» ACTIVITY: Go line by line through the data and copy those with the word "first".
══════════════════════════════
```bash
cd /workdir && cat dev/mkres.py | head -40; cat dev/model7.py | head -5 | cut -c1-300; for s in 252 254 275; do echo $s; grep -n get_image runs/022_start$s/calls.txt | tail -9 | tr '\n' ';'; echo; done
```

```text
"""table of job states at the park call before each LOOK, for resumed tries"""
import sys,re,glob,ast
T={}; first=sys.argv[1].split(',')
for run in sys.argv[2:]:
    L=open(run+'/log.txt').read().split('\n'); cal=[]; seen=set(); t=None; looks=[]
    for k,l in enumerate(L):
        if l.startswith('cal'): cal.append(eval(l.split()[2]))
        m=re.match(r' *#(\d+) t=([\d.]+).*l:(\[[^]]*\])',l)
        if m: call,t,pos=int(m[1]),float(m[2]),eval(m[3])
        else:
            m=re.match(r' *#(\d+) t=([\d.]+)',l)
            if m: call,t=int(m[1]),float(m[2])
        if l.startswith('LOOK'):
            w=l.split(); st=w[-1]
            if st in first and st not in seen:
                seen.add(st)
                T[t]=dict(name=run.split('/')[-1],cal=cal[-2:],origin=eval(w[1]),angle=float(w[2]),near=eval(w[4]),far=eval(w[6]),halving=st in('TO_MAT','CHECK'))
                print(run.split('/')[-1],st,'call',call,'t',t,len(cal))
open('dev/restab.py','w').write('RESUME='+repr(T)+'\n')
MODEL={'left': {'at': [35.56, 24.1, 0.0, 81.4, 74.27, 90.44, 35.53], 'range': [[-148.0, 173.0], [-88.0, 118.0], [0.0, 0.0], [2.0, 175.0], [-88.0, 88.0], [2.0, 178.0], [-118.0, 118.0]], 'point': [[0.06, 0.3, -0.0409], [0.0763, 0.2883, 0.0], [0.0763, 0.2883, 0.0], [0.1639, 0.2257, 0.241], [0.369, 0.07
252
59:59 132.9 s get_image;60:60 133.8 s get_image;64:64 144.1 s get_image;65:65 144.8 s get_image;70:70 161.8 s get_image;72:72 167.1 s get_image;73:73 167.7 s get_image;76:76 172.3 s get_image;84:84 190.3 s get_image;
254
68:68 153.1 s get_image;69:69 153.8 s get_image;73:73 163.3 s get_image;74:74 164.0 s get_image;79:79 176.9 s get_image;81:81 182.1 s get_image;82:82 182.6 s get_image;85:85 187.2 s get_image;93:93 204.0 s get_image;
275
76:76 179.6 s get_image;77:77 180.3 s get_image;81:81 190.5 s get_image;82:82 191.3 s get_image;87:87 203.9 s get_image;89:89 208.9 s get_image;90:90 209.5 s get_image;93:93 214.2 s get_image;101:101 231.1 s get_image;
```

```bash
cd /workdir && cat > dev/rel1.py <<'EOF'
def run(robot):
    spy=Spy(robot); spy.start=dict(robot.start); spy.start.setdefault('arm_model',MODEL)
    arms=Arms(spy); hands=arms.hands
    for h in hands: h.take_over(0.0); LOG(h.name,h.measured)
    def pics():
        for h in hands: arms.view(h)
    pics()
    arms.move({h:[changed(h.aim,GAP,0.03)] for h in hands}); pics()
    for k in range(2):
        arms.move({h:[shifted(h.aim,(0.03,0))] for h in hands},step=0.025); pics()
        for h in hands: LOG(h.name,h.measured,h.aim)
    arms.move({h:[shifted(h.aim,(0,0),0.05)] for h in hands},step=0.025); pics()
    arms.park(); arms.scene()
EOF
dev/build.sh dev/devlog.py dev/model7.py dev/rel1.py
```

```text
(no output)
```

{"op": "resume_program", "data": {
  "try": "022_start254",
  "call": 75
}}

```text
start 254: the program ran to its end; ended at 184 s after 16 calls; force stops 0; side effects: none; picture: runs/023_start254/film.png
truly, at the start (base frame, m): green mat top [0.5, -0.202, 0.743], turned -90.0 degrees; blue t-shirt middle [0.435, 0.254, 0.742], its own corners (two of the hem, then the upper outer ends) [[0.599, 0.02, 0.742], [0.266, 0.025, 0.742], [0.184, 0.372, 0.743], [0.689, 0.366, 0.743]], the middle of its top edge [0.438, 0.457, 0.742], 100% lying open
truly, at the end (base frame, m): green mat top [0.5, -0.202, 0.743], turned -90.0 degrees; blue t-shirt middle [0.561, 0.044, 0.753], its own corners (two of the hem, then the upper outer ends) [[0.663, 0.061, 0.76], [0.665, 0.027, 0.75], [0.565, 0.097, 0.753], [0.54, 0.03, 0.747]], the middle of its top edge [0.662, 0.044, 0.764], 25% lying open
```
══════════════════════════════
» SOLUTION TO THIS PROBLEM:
T={}; first=sys.argv[1].split(',')
            if st in first and st not in seen:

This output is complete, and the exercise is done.